Does anyone know of a tool (or a way to use the database catalogs) that can analyze function code/queries accessing the database to pull out a list of the fields used in a set of tables. Basically we are importing a lot of data from another source, and we are trying to determine what percentage of the data we are actually using at this point . We have hundreds of stored procedures, and combing through the code would not be practical.

Thanks.

--Andy

#2Allan Kamau
kamauallan@gmail.com
In reply to: Andy Yoder (#1)
Re: Tool for determining field usage of database tables

Writing an audit trigger for the operations you'd like to monitor
(then assign it to all your application's tables) to perform the
auditing may be one easy way of doing so, this trigger would log the
operations to some other table.

Allan.

Show quoted text

On Thu, Feb 25, 2010 at 7:36 PM, Andy Yoder <ayoder@airfacts.com> wrote:

Does anyone know of a tool (or a way to use the database catalogs) that can
analyze function code/queries accessing the database to pull out a list of
the fields used in a set of tables.  Basically we are importing a lot of
data from another source, and we are trying to determine what percentage of
the data we are actually using at this point .  We have hundreds of stored
procedures, and combing through the code would not be practical.

Thanks.

--Andy

#3Andy Yoder
ayoder@airfacts.com
In reply to: Allan Kamau (#2)
Re: Tool for determining field usage of database tables

Thanks Allan for the input - I guess I didn't specify enough details.

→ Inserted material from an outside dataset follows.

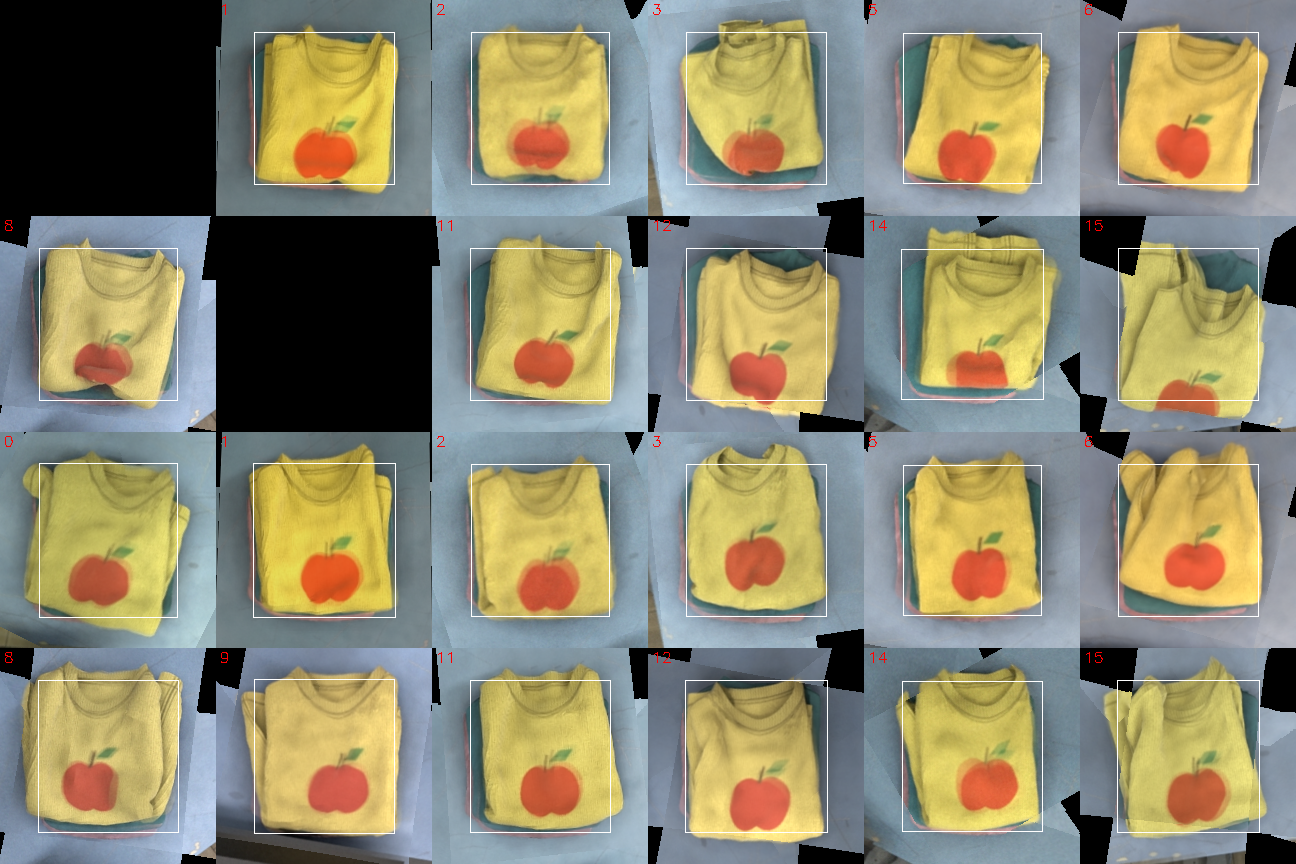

I am looking for some type of tool/report that is already done. We have nearly 1000 tables, over 300 functions to look at a little over a day to provide the answers (all without dropping any other tasks, of course). I had considered the trigger idea, and may end of doing it anyway and just working later, but thought I would check for a "ready-made" solution first.

Andy

-----Original Message-----
From: Allan Kamau [mailto:kamauallan@gmail.com]
Sent: Thursday, February 25, 2010 12:41 PM
To: Andy Yoder
Cc: pgsql-general@postgresql.org
Subject: Re: [GENERAL] Tool for determining field usage of database tables

Writing an audit trigger for the operations you'd like to monitor
(then assign it to all your application's tables) to perform the
auditing may be one easy way of doing so, this trigger would log the
operations to some other table.

Allan.

Show quoted text

On Thu, Feb 25, 2010 at 7:36 PM, Andy Yoder <ayoder@airfacts.com> wrote:

Does anyone know of a tool (or a way to use the database catalogs) that can
analyze function code/queries accessing the database to pull out a list of
the fields used in a set of tables.  Basically we are importing a lot of
data from another source, and we are trying to determine what percentage of
the data we are actually using at this point .  We have hundreds of stored
procedures, and combing through the code would not be practical.

Thanks.

--Andy

#4Scott Marlowe
scott.marlowe@gmail.com
In reply to: Andy Yoder (#3)
Re: Tool for determining field usage of database tables

On Thu, Feb 25, 2010 at 12:56 PM, Andy Yoder <ayoder@airfacts.com> wrote:

Thanks Allan for the input - I guess I didn't specify enough details.  I am looking for some type of tool/report that is already done.  We have nearly 1000 tables, over 300 functions to look at a little over a day to provide the answers (all without dropping any other tasks, of course).  I had considered the trigger idea, and may end of doing it anyway and just working later, but thought I would check for a "ready-made" solution first.

Nothing as fine grained as per field, but there are the

pg_stat_user_tables and pg_stat_user_indexes

type system tables, which will show how much individual tables and
indexes are getting used.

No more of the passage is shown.